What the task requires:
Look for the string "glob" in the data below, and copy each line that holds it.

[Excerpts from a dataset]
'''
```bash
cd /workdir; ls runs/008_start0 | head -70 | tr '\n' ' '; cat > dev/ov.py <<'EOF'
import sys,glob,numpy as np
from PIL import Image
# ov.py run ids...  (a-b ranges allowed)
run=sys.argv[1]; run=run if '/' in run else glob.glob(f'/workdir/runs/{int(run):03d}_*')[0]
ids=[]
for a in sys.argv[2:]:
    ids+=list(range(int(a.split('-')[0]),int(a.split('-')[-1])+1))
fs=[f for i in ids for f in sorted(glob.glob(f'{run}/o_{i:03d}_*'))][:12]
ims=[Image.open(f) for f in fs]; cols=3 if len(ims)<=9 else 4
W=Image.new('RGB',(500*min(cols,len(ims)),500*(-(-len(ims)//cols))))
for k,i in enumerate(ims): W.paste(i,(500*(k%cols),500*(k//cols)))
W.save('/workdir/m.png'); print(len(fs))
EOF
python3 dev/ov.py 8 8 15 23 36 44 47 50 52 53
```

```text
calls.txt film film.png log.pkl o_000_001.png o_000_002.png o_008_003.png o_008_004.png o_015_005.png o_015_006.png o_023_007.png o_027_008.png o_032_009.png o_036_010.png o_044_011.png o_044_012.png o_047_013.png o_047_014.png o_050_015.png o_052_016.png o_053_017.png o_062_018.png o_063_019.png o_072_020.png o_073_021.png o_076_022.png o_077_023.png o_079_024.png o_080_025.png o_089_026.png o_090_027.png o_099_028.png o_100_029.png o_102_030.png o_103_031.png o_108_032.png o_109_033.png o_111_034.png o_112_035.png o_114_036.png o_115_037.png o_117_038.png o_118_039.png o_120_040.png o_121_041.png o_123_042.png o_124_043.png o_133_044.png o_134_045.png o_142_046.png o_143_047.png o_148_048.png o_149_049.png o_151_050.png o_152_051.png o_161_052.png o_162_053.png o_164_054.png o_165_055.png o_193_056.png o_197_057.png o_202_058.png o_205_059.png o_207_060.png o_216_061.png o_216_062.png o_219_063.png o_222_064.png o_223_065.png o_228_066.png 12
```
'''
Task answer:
import sys,glob,numpy as np
run=sys.argv[1]; run=run if '/' in run else glob.glob(f'/workdir/runs/{int(run):03d}_*')[0]
fs=[f for i in ids for f in sorted(glob.glob(f'{run}/o_{i:03d}_*'))][:12]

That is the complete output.